As valuable as these projects are, they are tackling niche markets and can only be an accompaniment to a strategy that prioritizes mass adoption of currently available automation products across whole industries.
A permissive regulatory environment, though helpful, cannot compensate for the deficit in investment. It was a fast approval that convinced Amazon to set up its drone delivery testing regime in the U.K. in 2016. Drone delivery is a nascent and uncertain market with limited commercialization projects, and could stay that way. The Amazon project floundered and was moved back as soon as the U.S. testing regime was adequate. While the EU is dutifully seeking ways to hamstring its own competitiveness with onerous third-party certification, the emphasis on regulatory loosening by British policymakers is a misdiagnosis of the country’s problems. The Johnson government has routinely talked about ‘unleashing’ growth. But as the dreary forecasts and the figures on capital formation show, there is not that much to unleash. For this reason, I would argue the vaunted super-deduction will not change the current deficit in automation.

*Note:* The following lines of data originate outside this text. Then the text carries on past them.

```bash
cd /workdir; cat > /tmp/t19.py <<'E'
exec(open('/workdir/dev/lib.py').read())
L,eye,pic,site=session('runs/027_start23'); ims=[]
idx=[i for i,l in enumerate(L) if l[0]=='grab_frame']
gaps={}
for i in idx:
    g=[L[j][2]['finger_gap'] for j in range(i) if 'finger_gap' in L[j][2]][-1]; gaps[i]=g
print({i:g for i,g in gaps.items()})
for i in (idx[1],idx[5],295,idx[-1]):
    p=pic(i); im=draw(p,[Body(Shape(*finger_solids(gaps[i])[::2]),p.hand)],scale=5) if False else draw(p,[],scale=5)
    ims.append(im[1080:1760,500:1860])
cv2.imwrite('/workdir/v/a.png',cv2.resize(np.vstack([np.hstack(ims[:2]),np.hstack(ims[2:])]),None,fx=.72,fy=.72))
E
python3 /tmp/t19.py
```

Identifying the scale of the problem
One minor way to improve the situation is to connect roboticists to the government. This 2021 paper on the robotics market provides a lot of economic analysis but also highlights the inability of Whitehall and the industry to align on any clear metrics for success. Relying on a third-party economics consultancy which in turn relies on a third-party market intelligence analyst (myself) to inform a national robotics strategy indicates civil servants and ministers only want to engage with the industry at a surface level. More direct dialogue and even maybe employing actual roboticists in government would surely be preferable.
A more well-resourced trade association would also be useful. The British Automation and Robotics Association (BARA) is limited in size and is sheltered within the processing and packaging machinery association (PPMA). With such limited exposure, British robotics cannot compete with the attention given to perpetually loss-making Fintech start-ups or wind turbine manufacturers. Some efforts to remedy this, perhaps through an automation-specific think tank or organization, would go some way to improving the industry’s profile within government. Inspiration could be taken from Denmark’s Odense robotics cluster, where companies, universities, and the government have worked to build world-leading companies like Universal Robots (UR) and Mobile Industrial Robots (MIR). This cluster was formed partially by the shipping giant Maersk trying and failing to automate shipbuilding.
But these more palatable options would only be so effective. Reorienting the British economy towards greater automation and higher productivity growth will incur institutional opposition. Neither the current government nor the opposition is well-positioned to overcome this.
China’s government perceives the threat of technological inferiority and demographic decline as sufficient reason to pour enormous resources into automation – even at the risk of major inefficiencies in the short term. It may well fail to mitigate demographic stagnation. But it has marshaled unprecedented effort and capital in a bid to promote productivity-oriented growth. In the U.K., the lack of perceivable economic growth, and the role insufficient automation has in this, are barely acknowledged. Before the situation can be improved, Britain has to be understood as a formerly developed country.